BIG-FLAVOR (INSTANT POT) BOLOGNESE
When I want to eat and I want to eat well, I crave bolognese—with long swirly noodles and plenty of parmesan cheese. It’s one of those few pastas I will order on the menu at a great restaurant because the sauce is usually deep and satisfying, owing to a long, slow simmer in a good Dutch oven, which is how I made bolognese for years for my own family. How I did just about everything before an Instant Pot came into my life.
I gave a LOT of thought to how much impact I could get from a quick-cook meaty sauce in a short amount of time, before including a recipe in INSTANT FAMILY MEALS. In short, I hesitated. But then, I dug in my heels and worked hard to solve some of the problems I worried about—and added ample amounts of harissa, good red wine and the best San Marzano tomatoes to make sure I could win the flavor equation on this one.
Imagine my delight, then, when I read this review about my Quick Pork Bolognese recipe this week: “The Quick Pork Bolognese is shockingly excellent. I’m Italian and went into this one with some apprehension, but it did not disappoint." (Thanks, NK on Amazon! I’m thrilled!).
As satisfying as a spaghetti-and-meatball dinner is a quicker way to get there is a big, bold Bolognese (or Ragu a la Bolognese, ragu that hails from Bologna), which takes a quarter of the time to reach maximum flavor in a multicooker. Most meat sauces use beef as the headliner, but my favorite blend is pork forward, with a bit of grass-fed ground beef mixed in. But feel free to play around with this ratio, so long as you don’t skimp on the aromatics.
This is a winning pot of flavor, a recipe that will serve you for years to come. I always love this on a wide noodle, like tagliatelle or pappardelle (but any noodles will work). Or try it on top of creamy polenta.
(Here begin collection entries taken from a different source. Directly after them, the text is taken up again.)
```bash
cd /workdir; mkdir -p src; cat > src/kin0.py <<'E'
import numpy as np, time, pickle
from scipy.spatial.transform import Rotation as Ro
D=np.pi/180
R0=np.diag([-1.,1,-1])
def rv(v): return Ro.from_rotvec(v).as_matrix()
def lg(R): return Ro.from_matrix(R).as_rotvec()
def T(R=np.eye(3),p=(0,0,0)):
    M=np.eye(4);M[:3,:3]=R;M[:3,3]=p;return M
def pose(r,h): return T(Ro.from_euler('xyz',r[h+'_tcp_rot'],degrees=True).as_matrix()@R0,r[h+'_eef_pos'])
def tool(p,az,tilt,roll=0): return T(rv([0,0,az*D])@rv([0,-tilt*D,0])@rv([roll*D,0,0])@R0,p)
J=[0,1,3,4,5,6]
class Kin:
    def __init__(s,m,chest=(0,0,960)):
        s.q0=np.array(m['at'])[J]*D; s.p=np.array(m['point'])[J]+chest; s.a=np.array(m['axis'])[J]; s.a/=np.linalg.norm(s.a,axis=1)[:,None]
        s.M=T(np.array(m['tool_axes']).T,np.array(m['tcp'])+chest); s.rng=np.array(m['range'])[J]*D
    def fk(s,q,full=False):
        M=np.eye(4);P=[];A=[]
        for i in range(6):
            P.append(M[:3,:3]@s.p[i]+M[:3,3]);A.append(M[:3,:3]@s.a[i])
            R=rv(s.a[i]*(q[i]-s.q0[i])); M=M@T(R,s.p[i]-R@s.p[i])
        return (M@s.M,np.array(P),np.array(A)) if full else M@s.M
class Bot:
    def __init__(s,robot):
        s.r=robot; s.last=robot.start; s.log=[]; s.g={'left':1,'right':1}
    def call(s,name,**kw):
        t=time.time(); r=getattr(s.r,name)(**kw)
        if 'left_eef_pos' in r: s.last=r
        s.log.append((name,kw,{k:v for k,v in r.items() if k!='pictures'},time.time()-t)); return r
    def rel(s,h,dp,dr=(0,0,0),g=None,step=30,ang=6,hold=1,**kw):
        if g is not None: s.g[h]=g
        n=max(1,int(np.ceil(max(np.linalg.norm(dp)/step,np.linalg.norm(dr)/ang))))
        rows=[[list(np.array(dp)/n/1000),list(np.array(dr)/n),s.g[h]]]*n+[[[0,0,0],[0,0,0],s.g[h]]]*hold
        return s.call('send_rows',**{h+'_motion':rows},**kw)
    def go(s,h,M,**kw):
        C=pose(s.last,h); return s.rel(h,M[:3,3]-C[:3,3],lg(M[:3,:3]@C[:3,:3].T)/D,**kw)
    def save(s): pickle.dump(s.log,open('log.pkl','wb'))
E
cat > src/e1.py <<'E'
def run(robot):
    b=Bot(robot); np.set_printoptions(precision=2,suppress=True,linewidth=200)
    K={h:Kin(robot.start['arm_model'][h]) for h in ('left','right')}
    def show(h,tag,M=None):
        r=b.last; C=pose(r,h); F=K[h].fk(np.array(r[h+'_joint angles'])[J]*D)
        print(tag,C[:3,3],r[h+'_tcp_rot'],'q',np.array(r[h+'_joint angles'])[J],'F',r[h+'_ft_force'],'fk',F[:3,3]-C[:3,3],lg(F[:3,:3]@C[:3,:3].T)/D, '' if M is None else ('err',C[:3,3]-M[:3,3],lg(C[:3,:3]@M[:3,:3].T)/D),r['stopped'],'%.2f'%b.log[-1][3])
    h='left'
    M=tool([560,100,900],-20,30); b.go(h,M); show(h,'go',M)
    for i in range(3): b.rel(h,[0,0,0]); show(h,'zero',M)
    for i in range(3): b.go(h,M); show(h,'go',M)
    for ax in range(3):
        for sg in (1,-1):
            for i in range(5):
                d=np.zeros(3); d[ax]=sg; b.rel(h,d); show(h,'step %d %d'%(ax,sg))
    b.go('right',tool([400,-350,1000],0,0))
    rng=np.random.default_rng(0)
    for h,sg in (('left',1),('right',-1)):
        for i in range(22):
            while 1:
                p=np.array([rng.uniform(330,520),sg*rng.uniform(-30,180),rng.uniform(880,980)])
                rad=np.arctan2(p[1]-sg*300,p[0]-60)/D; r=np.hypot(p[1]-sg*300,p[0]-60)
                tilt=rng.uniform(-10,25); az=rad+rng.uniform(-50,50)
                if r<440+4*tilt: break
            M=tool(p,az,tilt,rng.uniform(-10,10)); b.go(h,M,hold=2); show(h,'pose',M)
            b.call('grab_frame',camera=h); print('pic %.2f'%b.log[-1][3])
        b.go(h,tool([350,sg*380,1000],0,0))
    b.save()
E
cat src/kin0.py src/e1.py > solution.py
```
Either way, a dollop of fresh ricotta and surprising mint is a welcome addition.
BIG-FLAVOR, ALMOST-INSTANT BOLOGNESE
Reprinted with permission from INSTANT FAMILY MEALS
3 tablespoons extra-virgin olive oil
½ yellow onion, finely chopped
1 stalk celery, finely chopped
1 large carrot, finely chopped
6 large garlic cloves, finely chopped
2 finely chopped anchovies
1 ½ pounds ground pork
½ pound ground beef
⅓ cup tomato paste
1 tablespoon harissa or hot pepper paste (optional)
¾ cup dry red wine, such as Merlot
1 28-ounce can whole San Marzano or plum tomatoes
2 bay leaves
1 sprig fresh rosemary
2 teaspoons fine sea salt
1 ¼ teaspoons freshly ground black pepper, plus more to taste
Garnish:
Fresh ricotta cheese or finely grated Parmesan cheese
½ cup fresh mint or parsley leaves
Add the oil in an electric pressure cooker and heat using the sauté function. Add the onion, celery, carrots, garlic, anchovies, and cook until slightly softened, about 6 minutes. Add the beef and pork and cook, breaking up with a wooden spoon, until brown, about 8 minutes.
Add the tomato paste and harissa; cook, stirring, for 1 minute to toast. Add the wine and cook for another 2 minutes, stirring to release any browned bits and let the alcohol cook down, 2 minutes more.
Crush the tomatoes with a potato masher in a bowl. Add the tomatoes and their juices, the bay leaves , rosemary, salt and pepper to the pot. Lock the lid into place and cook on high pressure until the sauce is deeply flavored, 30 minutes. Release the steam manually. Remove and discard the bay leaves and rosemary sprig.
When ready to serve, spoon the sauce over pasta, and top with fresh ricotta cheese, and (or) Parmesan, herbs and more black pepper to taste.
Prep time: 15 minutes
Cook time: 45 minutes
Total time: 1 hour 10 minutes
Serves 6 to 8 (makes about 9 cups)
GO VEG // WILD MUSHROOM BOLOGNESE
Replace the pork and beef with 2 1/2 pounds of finely chopped mixed mushrooms (crimini, button, maitake, shiitake, and oyster) plus a splash of soy (a food processor makes quick work of the mushrooms). For best results, use as many types of mushrooms as you can. Buttons will be juicy, while maitake, shiitake, and oysters lend incredible depth and meatiness. After pressure cooking, release the pressure manually and cook on the sauté setting for 10 minutes to thicken. (Mushrooms release a lot of water, and cooking them further will deepen the sauce’s flavor.) Serve warm, topped with fresh ricotta for an extra treat.